Abstract

Tumor photonic hyperthermia in the second near-infrared biowindow (NIR-II) represents the distinct therapeutic modality owing to the high tissue penetration and excellent spatiotemporal controllability. However, the non-specific “always on” nature of conventional NIR-II photothermal agents and the photothermal therapy (PTT)-associated tumor metastasis have restricted the progress of photonic hyperthermia.

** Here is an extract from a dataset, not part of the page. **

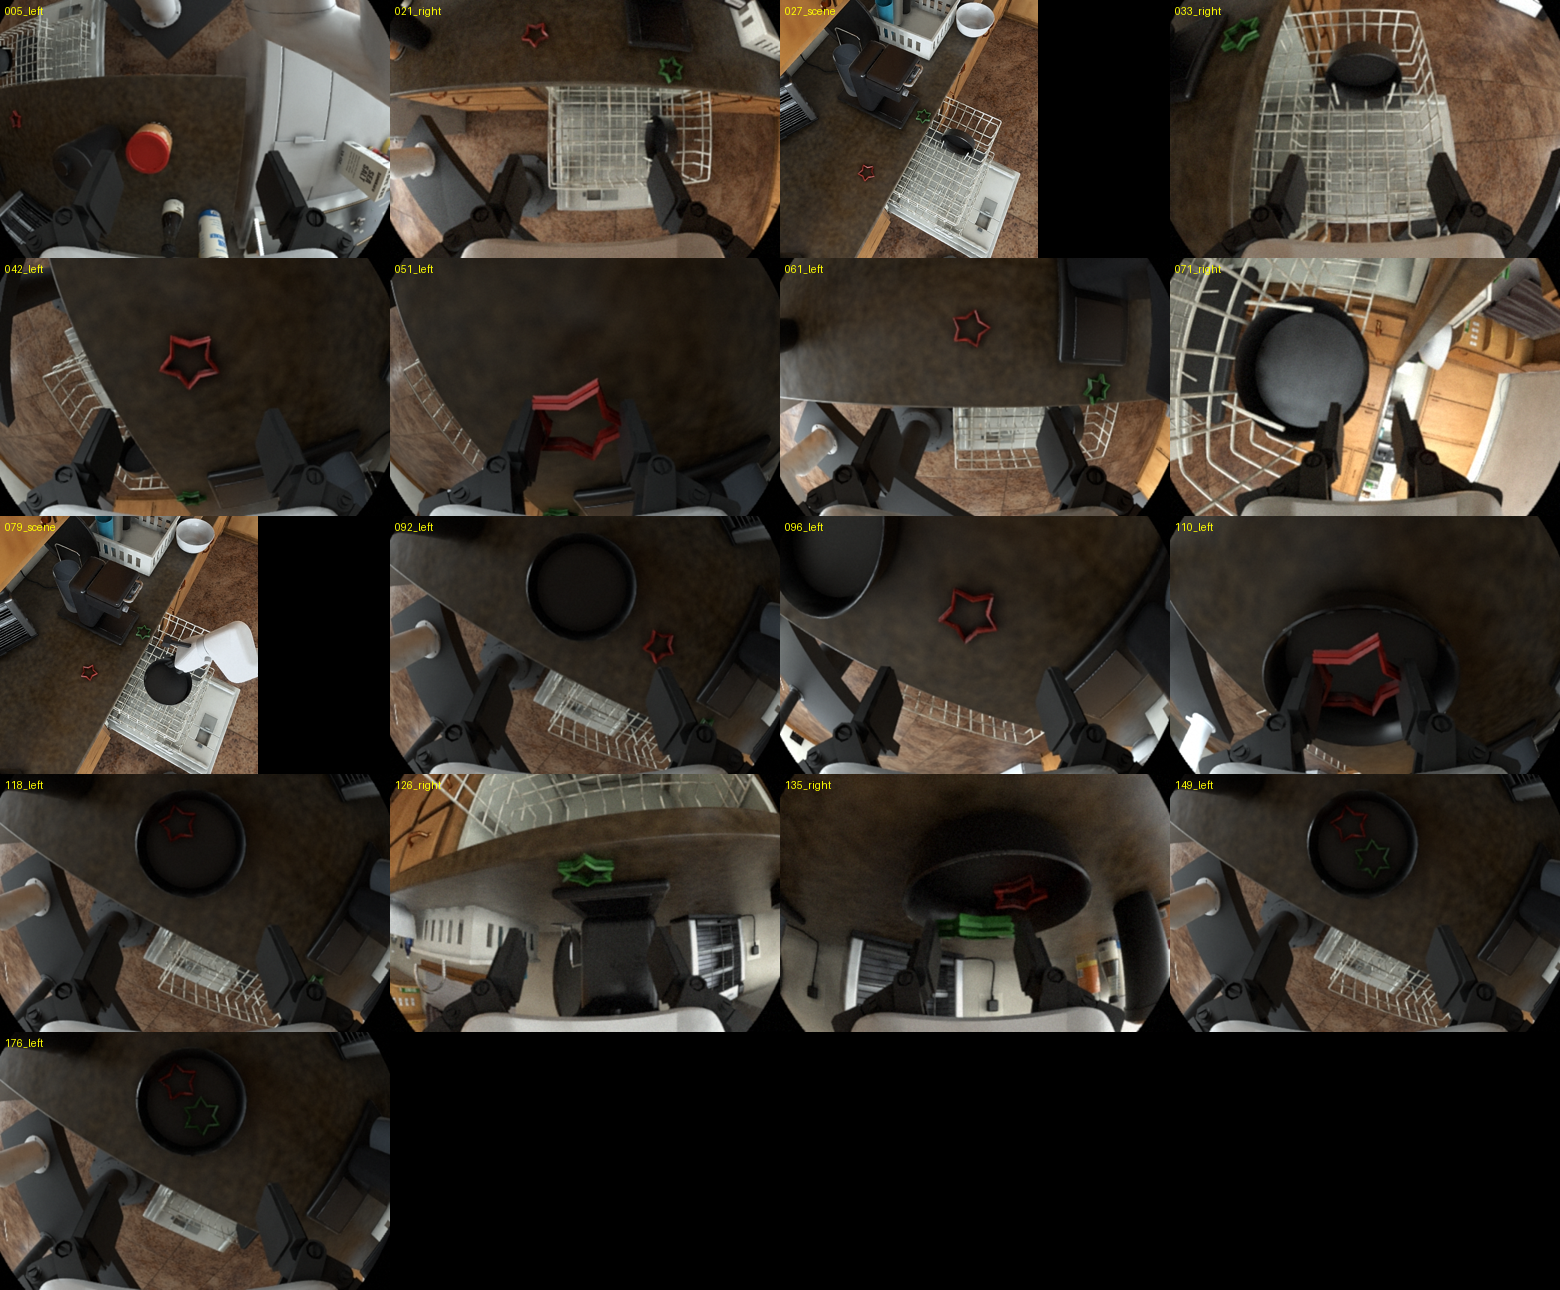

In this study, a cascade nanoreactor (denoted as LGT) based on clinically transformable liposomal nanoparticles is rationally engineered by encapsulating a pro-photothermal agent, 3,3′,5,5′-tetramethylbenzidine (TMB), and a tumor starvation mediator, glucose oxidase (GOD), for starvation therapy activated in-situ photothermal immunotherapy in inhibiting primary and metastasized tumors. Accompany with GOD-mediated intratumoral glucose depletion and hydrogen peroxide generation, the pro-photothermal agent is in-situ converted into the NIR-II absorbing charge transfer complex (CTC) in tumor microenvironment (TME). Collaboratively, glucose deprivation not only cuts the energy supply to tumor cells but also makes LGT sensitive to photothermal ablation. Upon NIR-II laser irradiation, LGT-mediated in-situ PTT ablates primary tumors, and further elicits the exposure of tumor-associated antigens. Importantly, the combination of starvation therapy enabled in situ PTT with anti-CTLA-4 checkpoint blockade therapy effectively inhibits distant tumor growth and tumor metastasis. Therefore, the present work provides a representative paradigm for tumor starvation therapy activated “switch-on” photothermal immunotherapy of cancer.